The other day I had my passport photo taken, retaken and retaken again. You see there cannot be a hint of a smile, and for some reason, even though my pearly whites were securely hidden, something was causing my photo to be rejected time after time. If it hadn’t been for my son’s photos on the exact same camera, with the exact same ‘passport photo technology’ on the very first occasion being so readily accepted with a blazing green computer tick, I would have assumed there was something wrong with the camera, or the associated technology.
With the camera lens directed towards me, it was very difficult to resist the automated temptation to smile, and even though I was not consciously smiling back at the camera, I did feel that my eyes, like a gentle hum, were slightly smiling. It was something that I had hoped to conceal, as those mug shots are so unappealing, but there was no tricking this technology. Bemused by this I could not help feeling that, in the search for my true identity, the computer assessed these mug shots and said. ‘No, that just does not look like her’. In the end I acquiesced and did as I was instructed to do, draining the smile from every aspect of my face until finally I was rewarded with the photo that was expected; dull, lifeless, functional.

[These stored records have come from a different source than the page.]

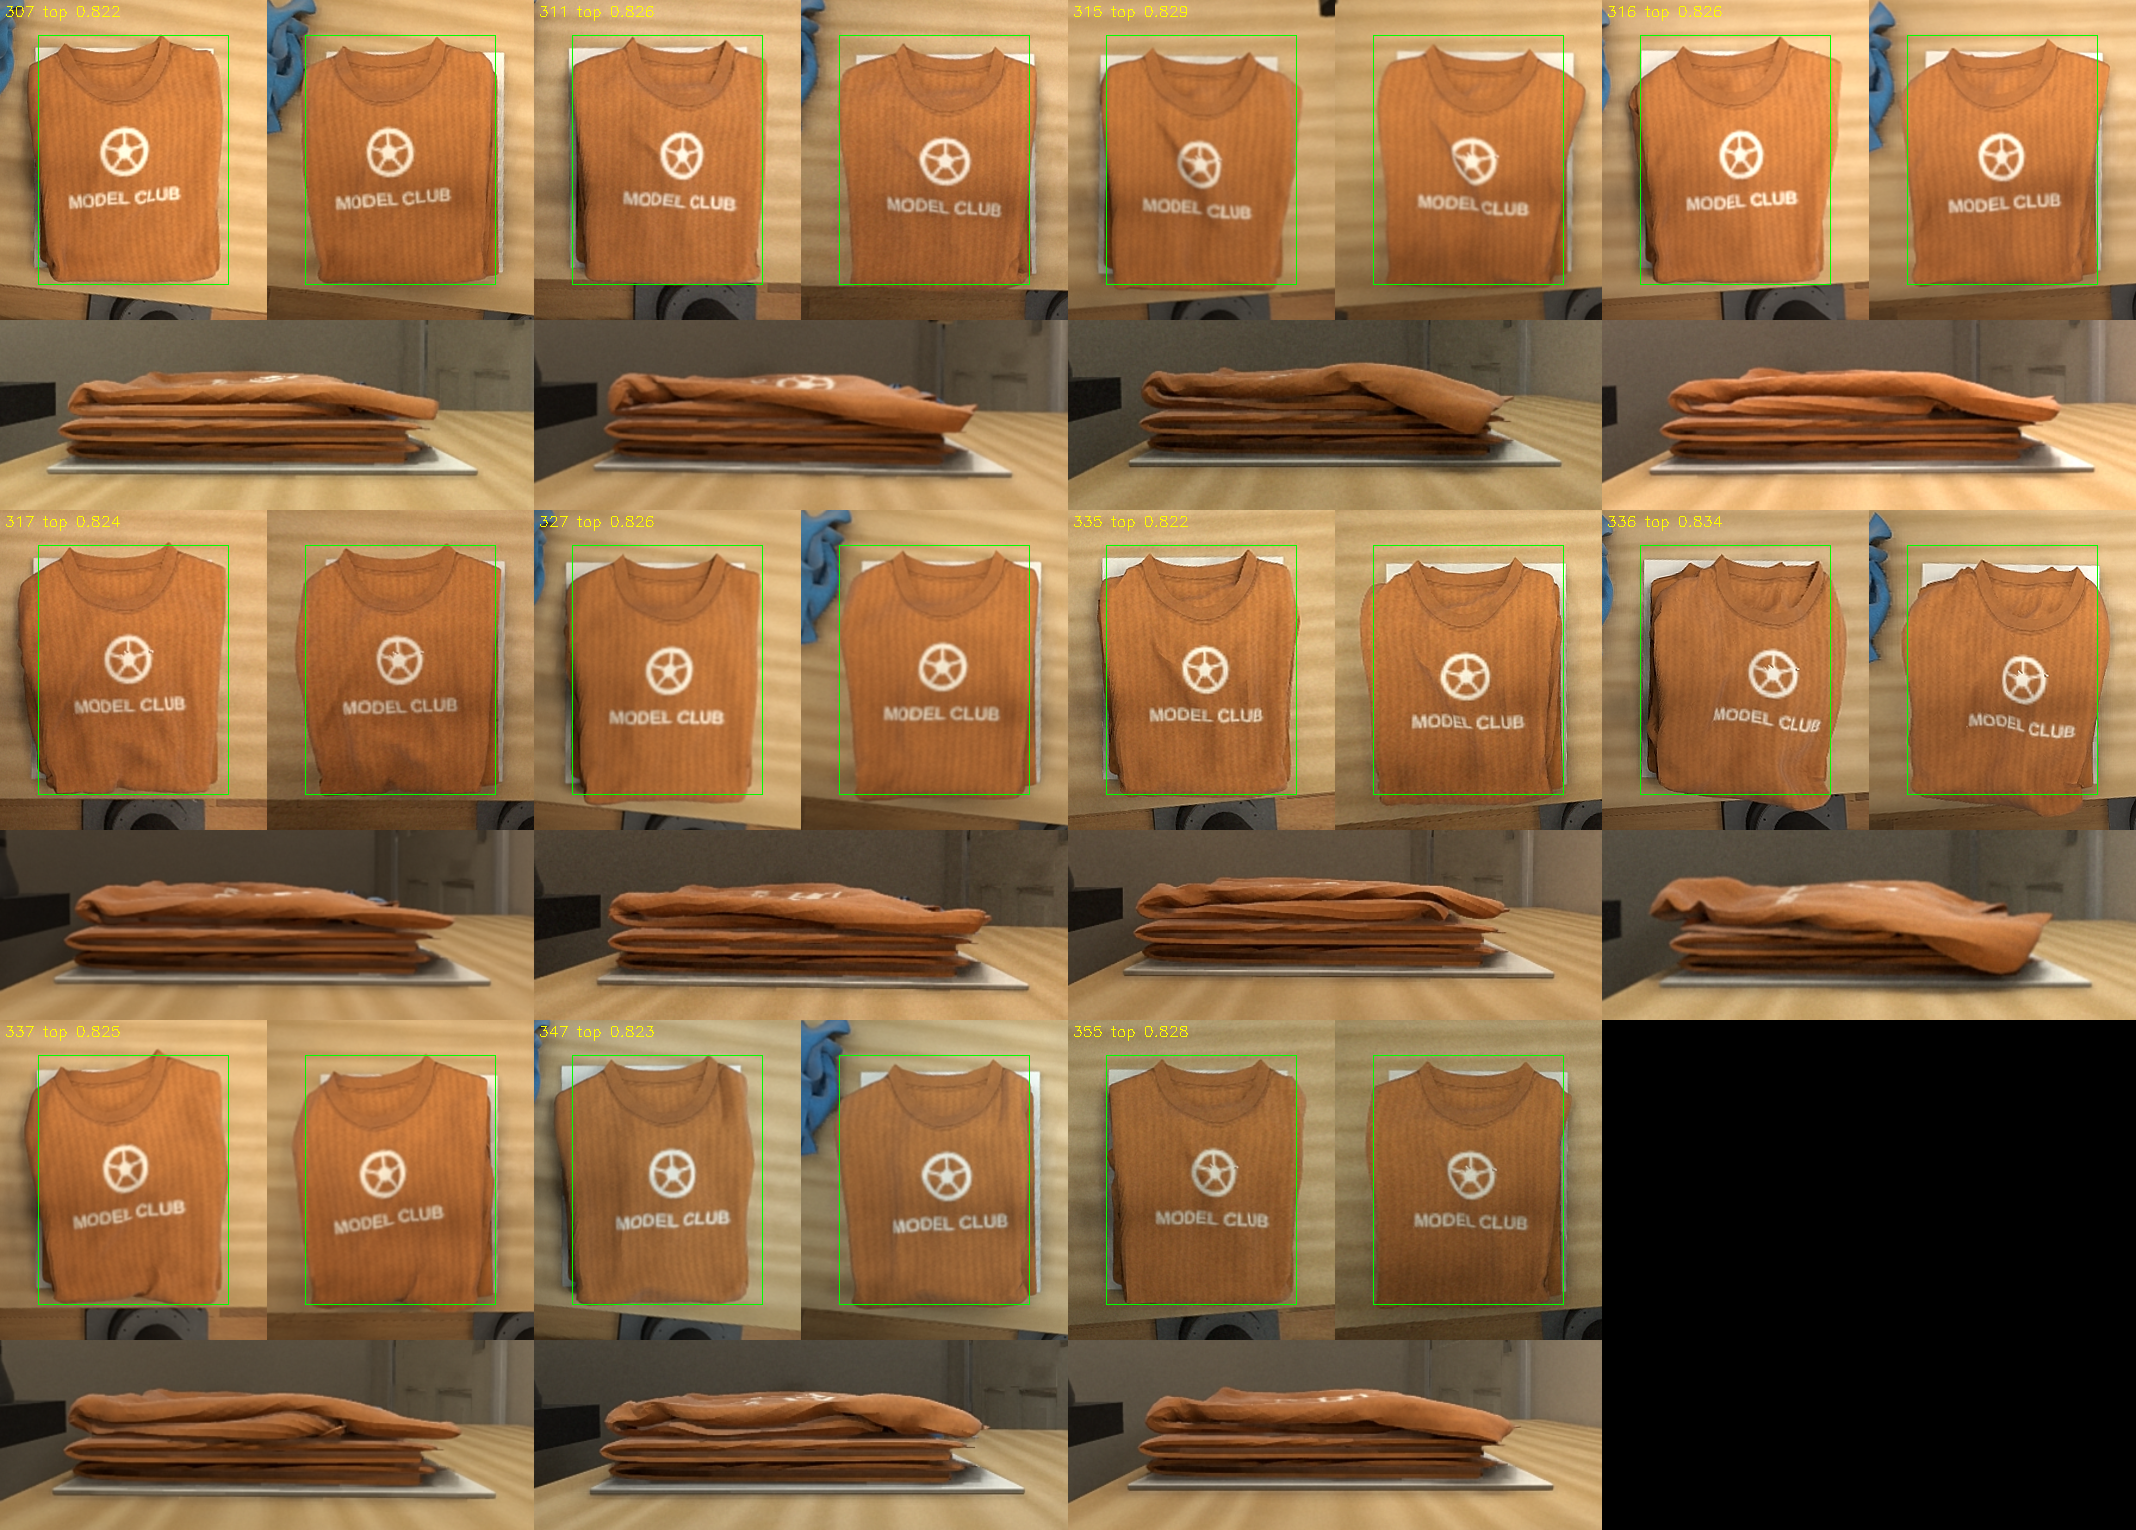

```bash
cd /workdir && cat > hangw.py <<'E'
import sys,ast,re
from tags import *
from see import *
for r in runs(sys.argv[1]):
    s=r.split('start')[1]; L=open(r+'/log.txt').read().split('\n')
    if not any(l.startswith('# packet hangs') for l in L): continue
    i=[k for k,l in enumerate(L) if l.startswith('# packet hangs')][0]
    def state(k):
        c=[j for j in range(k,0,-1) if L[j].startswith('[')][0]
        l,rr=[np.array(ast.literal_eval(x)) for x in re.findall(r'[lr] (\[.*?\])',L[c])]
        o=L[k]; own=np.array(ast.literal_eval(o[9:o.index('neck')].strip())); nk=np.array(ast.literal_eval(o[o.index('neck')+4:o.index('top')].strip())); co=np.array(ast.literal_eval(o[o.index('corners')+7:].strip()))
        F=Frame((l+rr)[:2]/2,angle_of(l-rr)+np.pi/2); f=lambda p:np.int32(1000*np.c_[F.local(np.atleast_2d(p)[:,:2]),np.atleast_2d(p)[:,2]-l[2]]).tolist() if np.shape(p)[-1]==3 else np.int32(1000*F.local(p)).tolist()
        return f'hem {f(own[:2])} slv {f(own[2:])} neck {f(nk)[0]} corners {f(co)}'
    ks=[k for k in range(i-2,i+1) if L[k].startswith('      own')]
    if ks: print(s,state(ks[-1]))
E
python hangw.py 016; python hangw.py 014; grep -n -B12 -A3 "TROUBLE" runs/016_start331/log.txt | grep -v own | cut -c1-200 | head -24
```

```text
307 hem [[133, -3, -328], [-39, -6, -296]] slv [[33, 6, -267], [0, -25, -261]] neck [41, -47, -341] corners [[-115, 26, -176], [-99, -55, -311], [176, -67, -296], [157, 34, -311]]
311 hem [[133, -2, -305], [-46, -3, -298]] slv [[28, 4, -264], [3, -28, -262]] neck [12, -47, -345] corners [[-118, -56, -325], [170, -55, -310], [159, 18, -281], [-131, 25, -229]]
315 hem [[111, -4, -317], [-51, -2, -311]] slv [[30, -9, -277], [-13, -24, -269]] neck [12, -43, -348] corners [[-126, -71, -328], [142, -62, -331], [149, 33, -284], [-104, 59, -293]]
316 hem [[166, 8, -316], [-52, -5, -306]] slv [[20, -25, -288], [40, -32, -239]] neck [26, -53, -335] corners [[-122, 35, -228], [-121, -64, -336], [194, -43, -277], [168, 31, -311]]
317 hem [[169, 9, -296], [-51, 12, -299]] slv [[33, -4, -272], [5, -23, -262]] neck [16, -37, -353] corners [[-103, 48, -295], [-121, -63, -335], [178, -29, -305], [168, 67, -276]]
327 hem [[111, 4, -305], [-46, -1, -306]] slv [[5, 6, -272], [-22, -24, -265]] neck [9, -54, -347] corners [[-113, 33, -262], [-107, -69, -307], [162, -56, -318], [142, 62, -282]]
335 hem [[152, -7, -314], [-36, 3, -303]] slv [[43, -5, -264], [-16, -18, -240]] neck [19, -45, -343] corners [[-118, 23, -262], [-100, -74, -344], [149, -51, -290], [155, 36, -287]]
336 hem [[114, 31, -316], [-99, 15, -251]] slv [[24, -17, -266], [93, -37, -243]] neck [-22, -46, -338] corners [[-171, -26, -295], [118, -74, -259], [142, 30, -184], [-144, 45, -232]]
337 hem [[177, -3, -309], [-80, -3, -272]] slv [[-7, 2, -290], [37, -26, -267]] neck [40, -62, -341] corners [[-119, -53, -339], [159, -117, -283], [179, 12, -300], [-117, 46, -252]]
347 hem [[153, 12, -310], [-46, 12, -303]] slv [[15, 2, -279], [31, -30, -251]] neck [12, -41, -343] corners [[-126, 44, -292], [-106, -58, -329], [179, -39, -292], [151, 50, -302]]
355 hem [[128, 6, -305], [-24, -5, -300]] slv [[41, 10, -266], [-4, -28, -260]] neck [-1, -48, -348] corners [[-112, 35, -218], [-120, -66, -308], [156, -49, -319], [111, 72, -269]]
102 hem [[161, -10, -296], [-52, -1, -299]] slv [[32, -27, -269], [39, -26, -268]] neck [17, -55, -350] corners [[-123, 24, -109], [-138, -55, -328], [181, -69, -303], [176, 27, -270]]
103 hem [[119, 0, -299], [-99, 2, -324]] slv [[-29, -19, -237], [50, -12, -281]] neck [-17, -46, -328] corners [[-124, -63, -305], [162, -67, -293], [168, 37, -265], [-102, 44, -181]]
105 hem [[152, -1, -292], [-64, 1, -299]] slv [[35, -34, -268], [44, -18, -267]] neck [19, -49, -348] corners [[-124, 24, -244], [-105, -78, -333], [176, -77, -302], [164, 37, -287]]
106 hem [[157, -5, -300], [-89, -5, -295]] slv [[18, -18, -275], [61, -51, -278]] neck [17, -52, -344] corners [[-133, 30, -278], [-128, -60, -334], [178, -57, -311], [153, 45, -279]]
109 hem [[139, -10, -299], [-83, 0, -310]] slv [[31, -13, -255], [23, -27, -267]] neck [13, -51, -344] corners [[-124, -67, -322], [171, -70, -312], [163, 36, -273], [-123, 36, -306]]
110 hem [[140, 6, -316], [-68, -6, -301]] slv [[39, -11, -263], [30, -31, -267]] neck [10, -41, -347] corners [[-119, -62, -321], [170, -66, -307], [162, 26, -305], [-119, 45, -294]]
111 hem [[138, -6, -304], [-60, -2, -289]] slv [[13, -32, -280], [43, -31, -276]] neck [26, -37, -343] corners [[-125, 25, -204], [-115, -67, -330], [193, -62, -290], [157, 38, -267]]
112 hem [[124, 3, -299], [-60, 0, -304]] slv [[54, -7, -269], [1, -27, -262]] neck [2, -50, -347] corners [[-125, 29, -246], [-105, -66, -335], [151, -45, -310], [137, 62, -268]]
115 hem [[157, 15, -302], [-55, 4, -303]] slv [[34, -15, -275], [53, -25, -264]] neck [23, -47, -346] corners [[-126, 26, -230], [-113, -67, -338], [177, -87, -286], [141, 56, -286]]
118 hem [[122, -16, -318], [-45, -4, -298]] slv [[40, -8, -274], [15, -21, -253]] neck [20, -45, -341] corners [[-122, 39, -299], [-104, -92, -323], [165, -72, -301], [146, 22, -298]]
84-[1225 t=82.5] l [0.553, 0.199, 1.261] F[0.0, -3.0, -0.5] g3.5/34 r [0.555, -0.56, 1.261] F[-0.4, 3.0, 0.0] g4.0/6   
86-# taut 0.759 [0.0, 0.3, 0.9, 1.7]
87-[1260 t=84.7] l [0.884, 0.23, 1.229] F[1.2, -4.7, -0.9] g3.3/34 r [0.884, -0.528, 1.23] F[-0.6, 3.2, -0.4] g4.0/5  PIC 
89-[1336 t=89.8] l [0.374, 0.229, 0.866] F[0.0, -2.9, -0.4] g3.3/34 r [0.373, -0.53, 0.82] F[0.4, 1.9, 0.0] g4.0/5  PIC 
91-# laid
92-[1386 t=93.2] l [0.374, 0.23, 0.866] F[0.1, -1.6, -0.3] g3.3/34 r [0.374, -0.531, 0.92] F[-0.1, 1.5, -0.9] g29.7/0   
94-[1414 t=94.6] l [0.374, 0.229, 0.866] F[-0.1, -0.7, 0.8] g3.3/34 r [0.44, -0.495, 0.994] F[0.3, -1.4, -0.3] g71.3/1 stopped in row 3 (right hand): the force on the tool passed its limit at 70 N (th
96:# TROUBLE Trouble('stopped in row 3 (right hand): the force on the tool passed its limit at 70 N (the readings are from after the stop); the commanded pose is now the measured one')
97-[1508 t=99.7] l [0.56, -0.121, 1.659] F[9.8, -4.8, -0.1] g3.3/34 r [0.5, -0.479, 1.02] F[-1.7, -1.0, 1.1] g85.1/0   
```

Smiling to me is the essence of love, humanity and compassion. There is nothing richer than walking down the street, sharing a smile with a passerby and in turn being rewarded with a full-bodied smile. It’s such a giving thing to do, yet takes so little effort. Smiles are effervescently loaded with boundless joy, pepping up all those that come into contact with one, providing happiness-inspired fuel to pass onto the next person making our day, and hopefully theirs, just that little bit more joyful. It’s such an open and selfless act and I often ponder how the world could be transformed, with random acts of conscious smiling. As part of a bid to improve community connectedness, a few years ago the Maribyrnong Police department ran an innovative smile campaign to astounding success. Whilst more recently at an Association for Applied Therapeutic Humor Conference in San Diego last year, one of the activities was a ‘Smile Squad’, where a group of slightly mad and far too happy people, carted swags of cardboard cutout smiles on sticks, and loaded themselves with supplies of smiley faced sweets to hand out. You probably have figured out by now that I was one of those slightly mad and far too happy people!
As one large smiley movement we waltzed down to the port area, smiling at as many people as we could, handing out paraphernalia to willing, and some not so willing people of all ages, ethnicity and financial means. Some distanced themselves from accepting both smiles and ‘fake smiles’, yet the vast majority embraced us, leaving us with a smile and buoyed mood. In the hour or so that we were on ‘smiley walkabout’ we met an array of people ranging from; policeman, tourists, homeless people, children with their families, protesters, all so different, yet with one shared smile, became a united force. Two smile exchanges were particularly memorable; one with two San Diego policemen who took time to put their arms around us for a cheesy grinned photo whilst patrolling a permanent fixture of protesters against US navy ship presence in San Diego. The other, was with a toothless homeless person, bearing a shoddy piece of wilted cardboard with the words written in looped scrawl; “My wife’s lawyer was better than mine”. The mood on the streets sweetly transformed to one more akin to a street festival or carnival. People stopped to have their photos taken with us, children skipped away with their smiley sweets; young lovers posed kissing each other with those delicious cardboard lips. On our way back to the hotel, on a happiness high and already in premature reminiscent mode, we were amazed at how many people that we had passed earlier in the day, excitedly waved at us and flung an array of genuine smiles our way.
Smiles are such a powerful force and I am so grateful that I live in Melbourne, where on the whole smiles are given and accepted freely and willingly. One can never play down the effect that a smile may have on someone’s day. Who knows, it might be the only smile that they have received today, yesterday, maybe in a week, or even sadder, even longer than that. A smile inherently says I acknowledge you, and all is well with the world, and when it is reciprocated and shared, for a momentary lapse of time, a bridge is constructed joining two people together in perpetuity. So don’t waste opportunities to spread the joy that is so perfectly encapsulated in a smile. Go forth and smile.